Le cœur de Sabin se serra. De qui parlaient-ils ? De son côté, Crainte commençait à s’impatienter.

— Je veux m’en occuper.

— Je t’en prie.

Crainte se glissa aussitôt dans l’esprit des chasseurs.

— Les autres Seigneurs de l’Ombre seront furieux et ils vont vous le faire payer. Tout ce que vous avez fait à leur compagnon vous sera rendu au centuple, n’en doutez pas.

L’un des hommes frissonna.

— Quand ceux de Budapest seront guéris de leurs blessures, ils vont sûrement venir au secours des autres. Nous devrions peut-être… Je ne sais pas… Nous préparer à partir…

— Je ne suis pas un lâche. Je reste ici. J’irai jusqu’au bout pour soutirer au prisonnier les informations dont nous avons besoin.

— Au risque de te faire étriper comme un poisson.

— Euh… je… Finalement… Mon bipeur vient de vibrer. Une alarme s’est déclenchée quelque part dans le bâtiment. Quelqu’un s’est échappé. Ou bien on nous attaque.

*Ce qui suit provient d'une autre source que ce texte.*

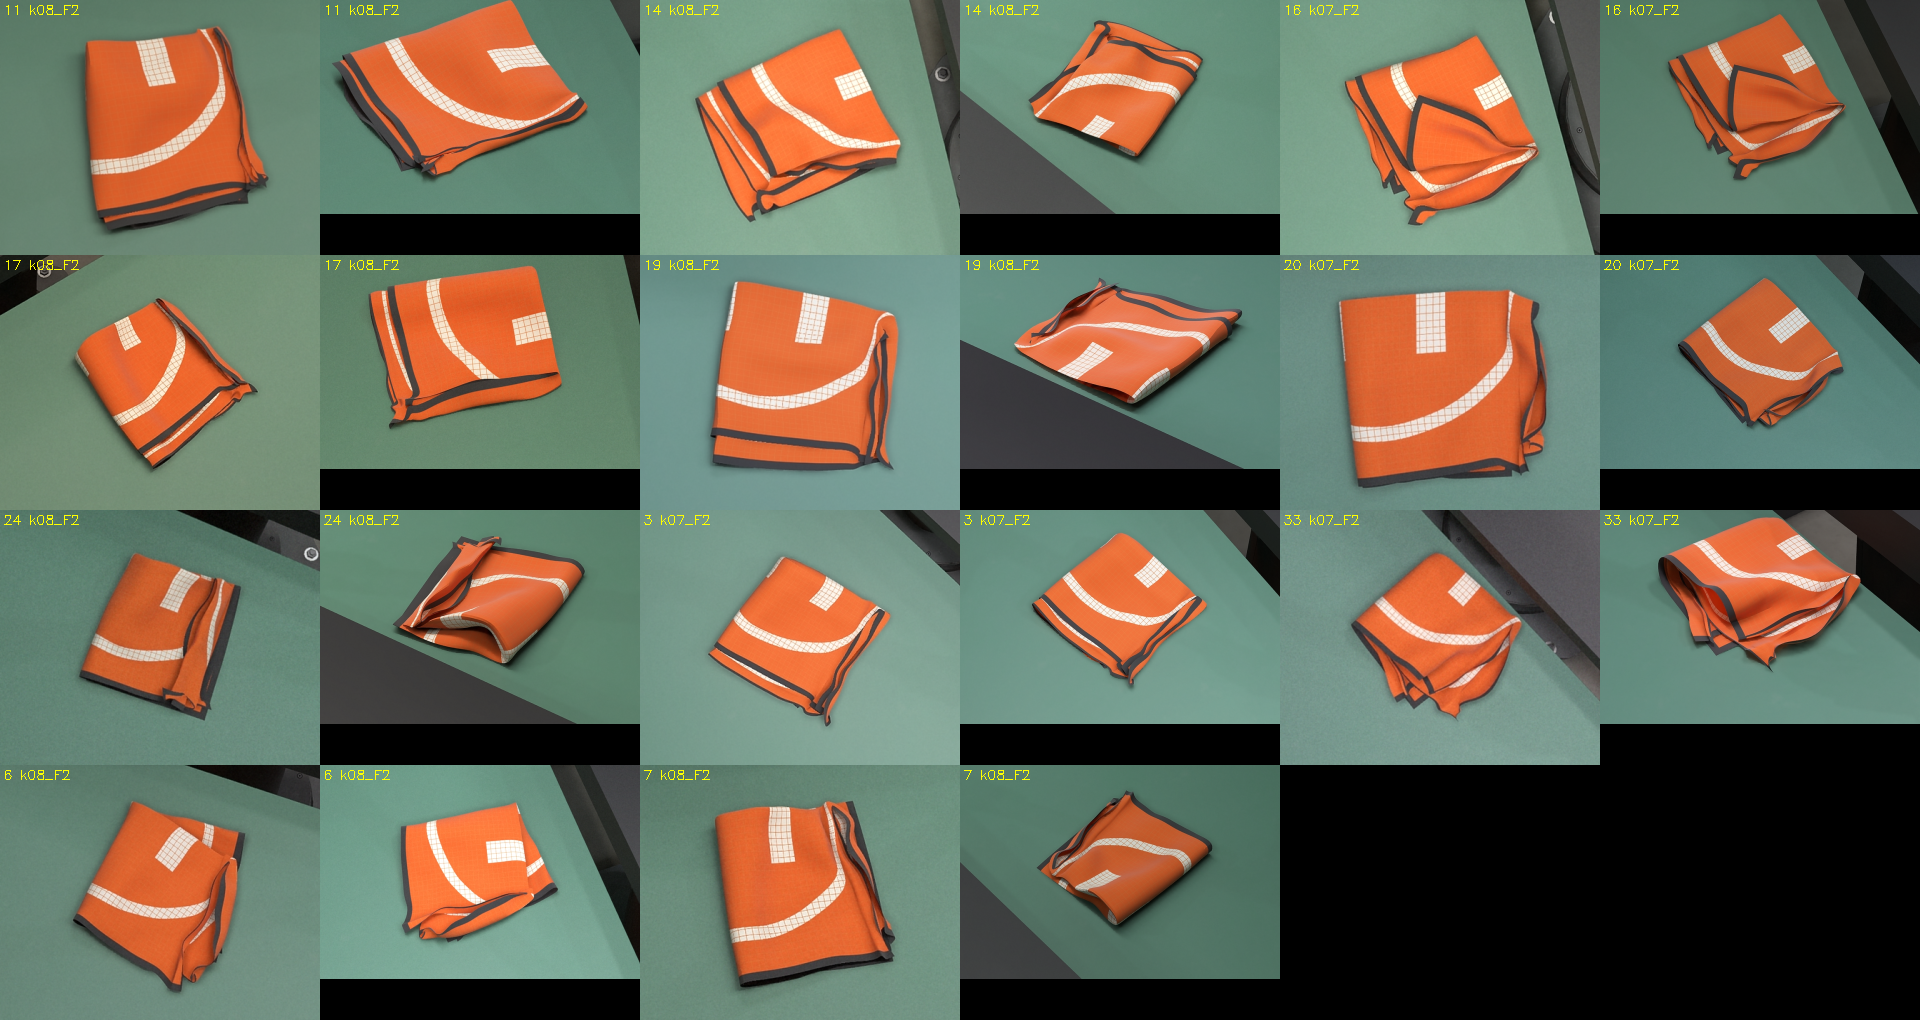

Ils se levèrent d’un bond tous les trois. Aucun d’eux n’avait encore remarqué Sabin. Il vérifia les silencieux de ses pistolets, puis leurs chargeurs. Dans d’autres circonstances, il se serait montré pour narguer ces hommes et savourer le plaisir de leur annoncer leur mort prochaine, mais le moment n’était pas aux enfantillages et il se contenta de leur loger une balle à l’arrière du crâne. Ils tombèrent en avant, et ce qui leur restait de front heurta le plateau de la table avec un bruit sourd.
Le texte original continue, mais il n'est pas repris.